参加者は匿名で参加できるので、実名を明かす必要はありません。
AAでは「12のステップ」という依存症回復プログラムが活用されています。
毎月各地でミーティングが開かれ、依存症者のみが参加できるクローズド・ミーティングと、本人をはじめ家族や関係者も参加できるオープン・ミーティングがあります。ただし、通常は家族に発言権はありません。

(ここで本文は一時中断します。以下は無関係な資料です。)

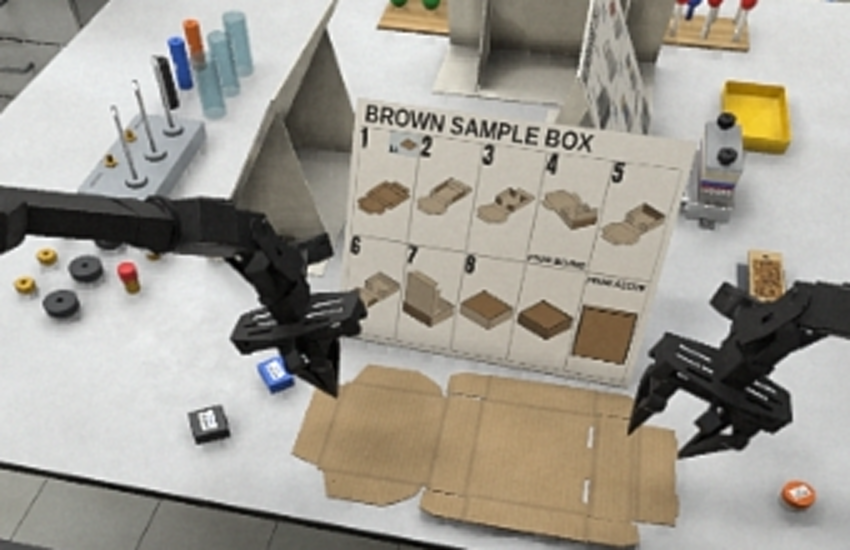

家族は「アラノン」というアルコール依存症者の家族のための別の自助グループに参加します。
断酒会とは
断酒会(だんしゅかい)は、アメリカのAAを参考に1958年に結成されました。
全国各地にある断酒会を総括する組織が全日本断酒連盟です。
参加者は実名を名乗る必要があります。
毎月各地で行なわれる例会には、依存症者本人のほか家族も一緒に参加できます。
例会では、参加者やその家族が飲酒にまつわるどん底体験を語り続けます。
AAと断酒会の違い
以下はAAと断酒会の主な違いです。
形態
AAは組織を持たないグループです。
断酒会は組織的に運営されいています。
匿名性
AAは匿名(ニックネーム)で参加できます。
断酒会は実名を名乗る必要があります。
会費
AAは会費や入会金はありません。そのときに出せる金額を献金箱や献金袋に入れます。
断酒会は会費や入会金を支払う必要があります。
集まり
AAは原則本人のみが参加します。発言したくない場合はパスすることもできます。
断酒会は家族も参加します。出席者全員が発言します。
両方のグループに参加している人もいますので、まずは参加してみて自分に合ったグループを見つけるといいでしょう。